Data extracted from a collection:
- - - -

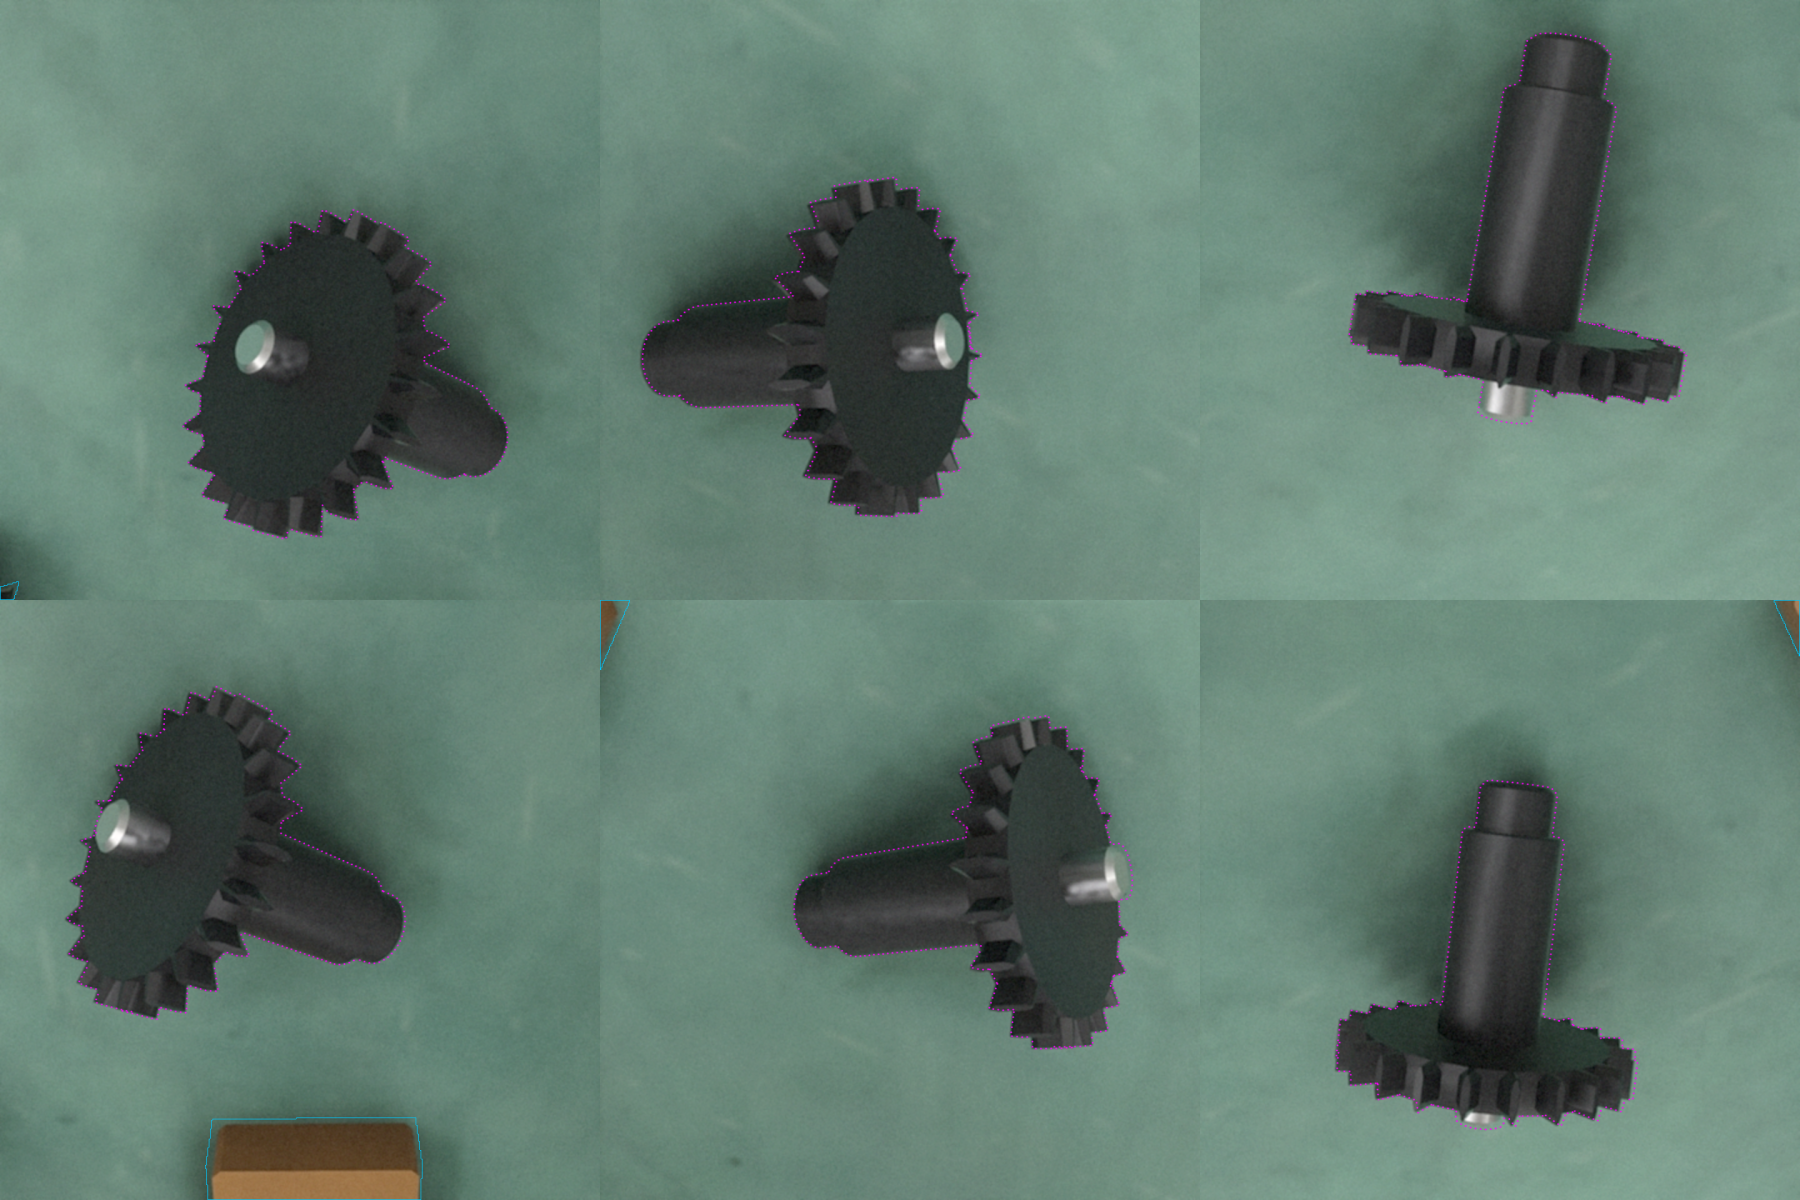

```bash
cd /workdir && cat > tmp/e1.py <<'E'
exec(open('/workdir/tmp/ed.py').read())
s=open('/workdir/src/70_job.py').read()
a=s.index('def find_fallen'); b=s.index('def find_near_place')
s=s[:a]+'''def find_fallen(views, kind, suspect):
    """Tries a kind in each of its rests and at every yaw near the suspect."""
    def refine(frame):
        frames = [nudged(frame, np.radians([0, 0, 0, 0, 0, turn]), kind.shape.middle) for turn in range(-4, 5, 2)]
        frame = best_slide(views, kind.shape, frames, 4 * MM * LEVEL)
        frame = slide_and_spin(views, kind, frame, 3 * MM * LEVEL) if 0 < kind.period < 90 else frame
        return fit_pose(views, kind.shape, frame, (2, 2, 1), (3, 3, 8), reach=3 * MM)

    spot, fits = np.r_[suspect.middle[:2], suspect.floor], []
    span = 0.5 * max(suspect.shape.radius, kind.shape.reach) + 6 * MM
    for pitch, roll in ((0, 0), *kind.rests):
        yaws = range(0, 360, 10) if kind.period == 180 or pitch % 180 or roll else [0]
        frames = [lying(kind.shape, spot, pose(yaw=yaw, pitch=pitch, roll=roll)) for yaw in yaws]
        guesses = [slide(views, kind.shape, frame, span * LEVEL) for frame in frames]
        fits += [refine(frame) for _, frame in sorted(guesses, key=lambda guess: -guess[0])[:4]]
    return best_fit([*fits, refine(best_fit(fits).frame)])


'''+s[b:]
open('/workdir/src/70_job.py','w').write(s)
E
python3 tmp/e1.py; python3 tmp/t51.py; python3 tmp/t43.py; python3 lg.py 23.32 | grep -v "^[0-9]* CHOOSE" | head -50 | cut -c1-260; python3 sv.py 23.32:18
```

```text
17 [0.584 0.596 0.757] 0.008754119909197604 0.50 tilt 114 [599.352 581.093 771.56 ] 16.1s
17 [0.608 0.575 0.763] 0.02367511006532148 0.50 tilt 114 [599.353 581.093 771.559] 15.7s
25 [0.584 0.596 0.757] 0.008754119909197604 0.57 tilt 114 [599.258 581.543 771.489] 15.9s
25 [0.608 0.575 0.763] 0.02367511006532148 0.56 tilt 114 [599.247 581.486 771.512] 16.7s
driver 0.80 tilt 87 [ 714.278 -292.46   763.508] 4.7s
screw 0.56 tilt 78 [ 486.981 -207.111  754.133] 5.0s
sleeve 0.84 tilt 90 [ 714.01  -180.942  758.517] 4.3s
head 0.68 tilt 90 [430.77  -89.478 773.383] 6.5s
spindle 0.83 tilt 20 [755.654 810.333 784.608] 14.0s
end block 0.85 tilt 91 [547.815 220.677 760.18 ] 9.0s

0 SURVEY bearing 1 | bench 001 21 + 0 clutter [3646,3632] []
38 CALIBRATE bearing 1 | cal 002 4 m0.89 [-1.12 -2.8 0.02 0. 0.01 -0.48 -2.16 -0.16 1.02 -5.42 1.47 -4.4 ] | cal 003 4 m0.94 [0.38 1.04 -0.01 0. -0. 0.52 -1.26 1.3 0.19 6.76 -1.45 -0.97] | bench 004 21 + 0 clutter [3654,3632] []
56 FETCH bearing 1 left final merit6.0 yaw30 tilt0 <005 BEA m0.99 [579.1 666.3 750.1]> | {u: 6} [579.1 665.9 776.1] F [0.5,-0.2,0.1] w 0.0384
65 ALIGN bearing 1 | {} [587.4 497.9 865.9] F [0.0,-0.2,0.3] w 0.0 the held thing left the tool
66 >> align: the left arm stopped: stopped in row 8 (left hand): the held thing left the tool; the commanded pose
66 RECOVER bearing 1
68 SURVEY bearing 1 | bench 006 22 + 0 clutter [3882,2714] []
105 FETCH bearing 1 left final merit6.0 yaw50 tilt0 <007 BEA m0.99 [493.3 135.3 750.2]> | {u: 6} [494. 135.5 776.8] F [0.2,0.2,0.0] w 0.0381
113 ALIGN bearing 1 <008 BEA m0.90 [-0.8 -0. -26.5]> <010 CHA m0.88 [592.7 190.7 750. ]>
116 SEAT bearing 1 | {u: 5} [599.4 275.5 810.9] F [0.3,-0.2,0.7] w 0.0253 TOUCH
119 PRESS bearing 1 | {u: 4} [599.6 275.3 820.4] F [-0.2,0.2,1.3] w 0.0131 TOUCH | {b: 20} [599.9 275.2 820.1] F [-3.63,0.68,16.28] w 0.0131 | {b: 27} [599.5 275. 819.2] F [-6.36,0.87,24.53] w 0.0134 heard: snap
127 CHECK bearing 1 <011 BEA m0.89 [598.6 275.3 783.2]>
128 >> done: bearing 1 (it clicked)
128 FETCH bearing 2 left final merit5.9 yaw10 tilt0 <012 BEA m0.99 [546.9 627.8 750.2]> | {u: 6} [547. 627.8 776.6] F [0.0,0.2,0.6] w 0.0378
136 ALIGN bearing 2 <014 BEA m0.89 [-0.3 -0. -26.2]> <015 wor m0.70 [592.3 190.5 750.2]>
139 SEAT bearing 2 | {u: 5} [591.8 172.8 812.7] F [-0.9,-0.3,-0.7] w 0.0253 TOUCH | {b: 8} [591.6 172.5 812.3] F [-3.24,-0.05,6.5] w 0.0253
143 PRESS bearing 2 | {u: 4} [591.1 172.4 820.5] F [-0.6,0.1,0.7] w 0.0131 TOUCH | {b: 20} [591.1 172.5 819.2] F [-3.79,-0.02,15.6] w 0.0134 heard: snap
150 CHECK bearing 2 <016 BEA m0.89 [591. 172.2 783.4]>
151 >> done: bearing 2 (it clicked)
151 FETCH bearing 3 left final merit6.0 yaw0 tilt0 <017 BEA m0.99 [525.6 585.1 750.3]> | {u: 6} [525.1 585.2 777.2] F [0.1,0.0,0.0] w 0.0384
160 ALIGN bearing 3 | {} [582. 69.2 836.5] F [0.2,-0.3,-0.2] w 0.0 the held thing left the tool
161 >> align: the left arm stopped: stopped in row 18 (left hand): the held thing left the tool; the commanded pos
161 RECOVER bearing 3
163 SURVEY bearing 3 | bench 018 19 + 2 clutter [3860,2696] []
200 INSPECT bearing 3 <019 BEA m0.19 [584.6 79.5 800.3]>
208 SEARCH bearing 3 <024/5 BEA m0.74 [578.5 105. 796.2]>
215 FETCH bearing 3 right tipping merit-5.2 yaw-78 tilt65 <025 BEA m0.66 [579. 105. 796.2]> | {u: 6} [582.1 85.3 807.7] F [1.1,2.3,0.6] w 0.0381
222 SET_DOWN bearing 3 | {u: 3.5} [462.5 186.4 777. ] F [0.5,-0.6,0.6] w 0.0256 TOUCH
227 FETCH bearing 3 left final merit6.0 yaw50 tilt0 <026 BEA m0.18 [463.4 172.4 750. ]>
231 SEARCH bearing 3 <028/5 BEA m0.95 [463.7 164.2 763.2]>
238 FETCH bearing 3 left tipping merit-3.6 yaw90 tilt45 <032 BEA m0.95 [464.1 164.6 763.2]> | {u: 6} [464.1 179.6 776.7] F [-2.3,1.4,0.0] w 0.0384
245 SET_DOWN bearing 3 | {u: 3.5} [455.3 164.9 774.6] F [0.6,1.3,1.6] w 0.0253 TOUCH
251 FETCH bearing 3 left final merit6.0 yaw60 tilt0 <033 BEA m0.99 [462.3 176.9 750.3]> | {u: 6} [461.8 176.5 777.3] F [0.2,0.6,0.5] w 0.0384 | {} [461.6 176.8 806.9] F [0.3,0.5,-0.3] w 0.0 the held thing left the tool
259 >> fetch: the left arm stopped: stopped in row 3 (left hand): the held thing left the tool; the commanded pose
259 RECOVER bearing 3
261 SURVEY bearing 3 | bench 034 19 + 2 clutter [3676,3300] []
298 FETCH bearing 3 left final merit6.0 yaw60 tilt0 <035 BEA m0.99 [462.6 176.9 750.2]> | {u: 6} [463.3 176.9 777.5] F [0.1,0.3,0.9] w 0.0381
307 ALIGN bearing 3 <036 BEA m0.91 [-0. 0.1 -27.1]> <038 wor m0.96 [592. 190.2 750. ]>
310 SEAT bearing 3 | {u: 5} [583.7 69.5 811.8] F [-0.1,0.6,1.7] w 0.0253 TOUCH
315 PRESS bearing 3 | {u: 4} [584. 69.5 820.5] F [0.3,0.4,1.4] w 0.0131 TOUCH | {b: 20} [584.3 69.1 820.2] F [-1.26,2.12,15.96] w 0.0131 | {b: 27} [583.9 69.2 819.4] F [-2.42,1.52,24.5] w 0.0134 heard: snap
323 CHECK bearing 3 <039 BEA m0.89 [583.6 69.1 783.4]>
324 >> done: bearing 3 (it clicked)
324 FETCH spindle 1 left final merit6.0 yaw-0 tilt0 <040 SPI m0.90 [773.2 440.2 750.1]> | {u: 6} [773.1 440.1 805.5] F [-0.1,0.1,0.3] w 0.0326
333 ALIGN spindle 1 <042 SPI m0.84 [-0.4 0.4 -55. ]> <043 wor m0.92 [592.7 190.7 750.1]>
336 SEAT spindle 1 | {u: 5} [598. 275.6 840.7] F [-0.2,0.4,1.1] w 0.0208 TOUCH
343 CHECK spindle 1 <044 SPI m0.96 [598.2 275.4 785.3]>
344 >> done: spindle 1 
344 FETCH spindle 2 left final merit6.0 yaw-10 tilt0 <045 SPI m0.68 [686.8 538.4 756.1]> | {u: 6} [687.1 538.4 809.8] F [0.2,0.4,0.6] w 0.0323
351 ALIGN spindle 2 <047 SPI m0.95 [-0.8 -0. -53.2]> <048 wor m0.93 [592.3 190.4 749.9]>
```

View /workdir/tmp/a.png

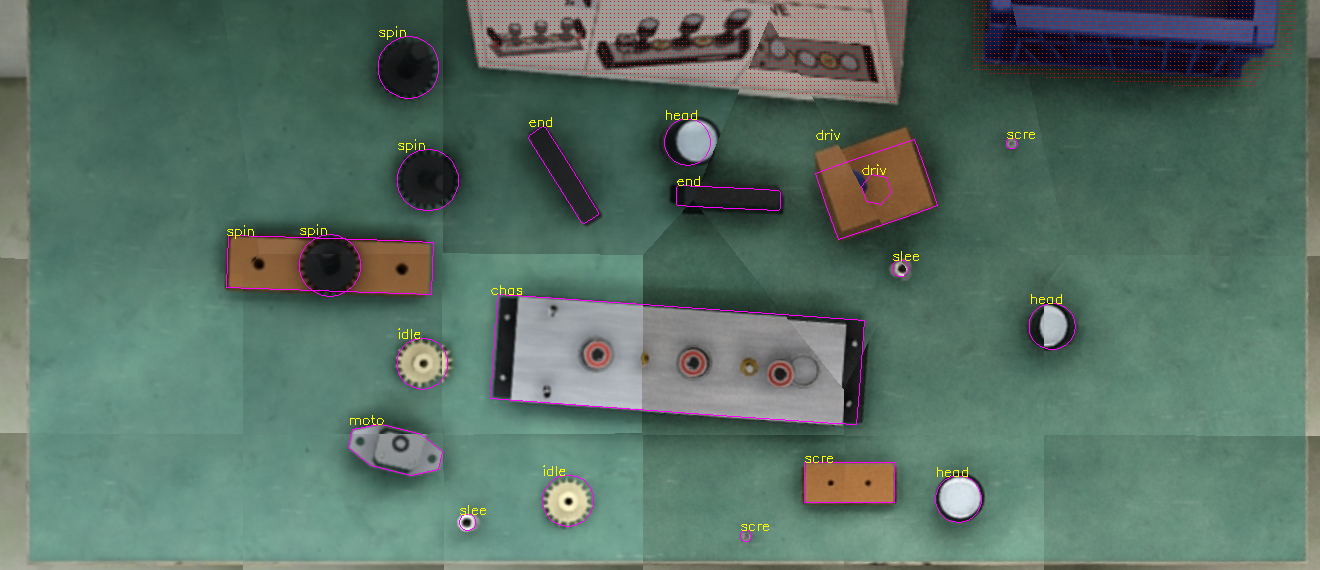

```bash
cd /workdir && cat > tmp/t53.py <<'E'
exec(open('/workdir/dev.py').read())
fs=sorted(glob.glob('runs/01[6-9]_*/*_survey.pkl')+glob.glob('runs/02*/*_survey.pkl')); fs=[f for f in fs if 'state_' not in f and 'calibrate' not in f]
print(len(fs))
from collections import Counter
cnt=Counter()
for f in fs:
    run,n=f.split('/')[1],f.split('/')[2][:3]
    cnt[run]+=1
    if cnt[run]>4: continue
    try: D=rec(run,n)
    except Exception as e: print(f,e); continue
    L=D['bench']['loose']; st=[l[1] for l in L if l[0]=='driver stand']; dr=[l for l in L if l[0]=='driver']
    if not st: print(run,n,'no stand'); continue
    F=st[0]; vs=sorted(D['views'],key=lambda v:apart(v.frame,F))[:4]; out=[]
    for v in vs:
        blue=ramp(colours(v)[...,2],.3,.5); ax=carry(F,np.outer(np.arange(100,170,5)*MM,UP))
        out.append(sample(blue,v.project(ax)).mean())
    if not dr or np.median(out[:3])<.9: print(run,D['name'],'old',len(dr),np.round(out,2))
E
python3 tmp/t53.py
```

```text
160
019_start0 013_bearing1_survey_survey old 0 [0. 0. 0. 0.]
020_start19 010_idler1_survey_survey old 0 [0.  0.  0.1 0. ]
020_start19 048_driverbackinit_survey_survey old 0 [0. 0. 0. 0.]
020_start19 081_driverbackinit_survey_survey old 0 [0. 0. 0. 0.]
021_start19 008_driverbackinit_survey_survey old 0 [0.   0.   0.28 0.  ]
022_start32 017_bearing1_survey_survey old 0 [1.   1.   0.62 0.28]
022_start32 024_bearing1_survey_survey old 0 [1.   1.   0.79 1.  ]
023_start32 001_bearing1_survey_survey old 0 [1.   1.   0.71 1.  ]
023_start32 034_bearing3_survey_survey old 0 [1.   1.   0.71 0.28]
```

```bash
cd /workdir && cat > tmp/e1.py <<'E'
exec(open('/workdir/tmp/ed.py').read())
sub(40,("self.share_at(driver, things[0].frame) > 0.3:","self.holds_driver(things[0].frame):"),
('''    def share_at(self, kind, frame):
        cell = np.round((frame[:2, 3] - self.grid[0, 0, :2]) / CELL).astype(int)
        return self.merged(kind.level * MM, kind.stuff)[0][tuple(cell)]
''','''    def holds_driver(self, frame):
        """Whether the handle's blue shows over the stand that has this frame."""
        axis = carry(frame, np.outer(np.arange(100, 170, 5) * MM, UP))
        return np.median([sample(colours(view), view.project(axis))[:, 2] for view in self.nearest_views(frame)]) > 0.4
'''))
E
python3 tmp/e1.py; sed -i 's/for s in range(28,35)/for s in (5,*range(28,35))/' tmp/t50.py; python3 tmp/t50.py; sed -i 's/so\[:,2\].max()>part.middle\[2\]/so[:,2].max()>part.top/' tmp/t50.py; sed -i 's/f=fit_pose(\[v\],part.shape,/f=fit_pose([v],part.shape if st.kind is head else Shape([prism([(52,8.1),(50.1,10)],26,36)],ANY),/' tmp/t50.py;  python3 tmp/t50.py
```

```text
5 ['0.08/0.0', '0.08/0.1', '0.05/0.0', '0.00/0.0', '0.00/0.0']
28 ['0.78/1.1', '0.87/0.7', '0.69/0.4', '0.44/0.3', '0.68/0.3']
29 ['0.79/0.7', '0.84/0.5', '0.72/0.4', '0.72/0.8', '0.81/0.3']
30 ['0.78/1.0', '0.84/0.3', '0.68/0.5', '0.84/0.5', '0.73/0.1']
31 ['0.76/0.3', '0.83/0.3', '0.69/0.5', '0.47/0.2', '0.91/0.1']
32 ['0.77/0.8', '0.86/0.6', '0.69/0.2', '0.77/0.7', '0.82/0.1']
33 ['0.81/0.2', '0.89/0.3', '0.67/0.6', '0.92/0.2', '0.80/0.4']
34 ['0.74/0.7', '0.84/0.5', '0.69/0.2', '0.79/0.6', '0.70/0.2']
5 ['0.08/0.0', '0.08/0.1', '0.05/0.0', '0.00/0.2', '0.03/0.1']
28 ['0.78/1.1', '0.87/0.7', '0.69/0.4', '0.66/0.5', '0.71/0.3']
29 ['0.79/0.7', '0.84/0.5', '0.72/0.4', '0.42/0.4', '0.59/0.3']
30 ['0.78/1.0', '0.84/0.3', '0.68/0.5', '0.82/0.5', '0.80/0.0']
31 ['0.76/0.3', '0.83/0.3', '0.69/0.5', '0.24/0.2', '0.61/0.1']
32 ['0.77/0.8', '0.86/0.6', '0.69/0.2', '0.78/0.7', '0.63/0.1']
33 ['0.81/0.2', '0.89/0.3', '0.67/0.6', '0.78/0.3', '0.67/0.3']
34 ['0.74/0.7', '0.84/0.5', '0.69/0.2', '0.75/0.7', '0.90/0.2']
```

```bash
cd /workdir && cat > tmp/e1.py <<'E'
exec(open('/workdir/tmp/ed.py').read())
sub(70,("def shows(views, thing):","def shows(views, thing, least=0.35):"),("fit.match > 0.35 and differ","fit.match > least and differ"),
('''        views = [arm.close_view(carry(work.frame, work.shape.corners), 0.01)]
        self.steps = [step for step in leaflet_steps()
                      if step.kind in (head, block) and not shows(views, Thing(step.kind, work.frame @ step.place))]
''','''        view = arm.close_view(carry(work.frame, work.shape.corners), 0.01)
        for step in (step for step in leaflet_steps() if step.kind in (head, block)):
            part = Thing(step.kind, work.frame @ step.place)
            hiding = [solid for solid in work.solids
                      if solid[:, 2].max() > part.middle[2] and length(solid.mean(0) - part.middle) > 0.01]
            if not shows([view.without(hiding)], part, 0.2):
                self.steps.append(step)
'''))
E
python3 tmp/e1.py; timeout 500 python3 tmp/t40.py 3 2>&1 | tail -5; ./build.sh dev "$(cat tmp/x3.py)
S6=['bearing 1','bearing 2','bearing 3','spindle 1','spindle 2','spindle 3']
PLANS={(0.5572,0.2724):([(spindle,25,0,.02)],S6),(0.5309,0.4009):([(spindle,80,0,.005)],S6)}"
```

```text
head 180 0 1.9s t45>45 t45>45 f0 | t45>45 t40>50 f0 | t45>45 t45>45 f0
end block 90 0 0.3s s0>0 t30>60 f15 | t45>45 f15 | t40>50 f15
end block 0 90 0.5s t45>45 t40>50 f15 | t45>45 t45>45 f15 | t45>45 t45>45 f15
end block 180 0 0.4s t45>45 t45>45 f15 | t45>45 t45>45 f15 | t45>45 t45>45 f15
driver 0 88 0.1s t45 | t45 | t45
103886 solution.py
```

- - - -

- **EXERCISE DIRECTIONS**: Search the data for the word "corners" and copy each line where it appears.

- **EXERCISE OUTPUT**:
('''        views = [arm.close_view(carry(work.frame, work.shape.corners), 0.01)]
''','''        view = arm.close_view(carry(work.frame, work.shape.corners), 0.01)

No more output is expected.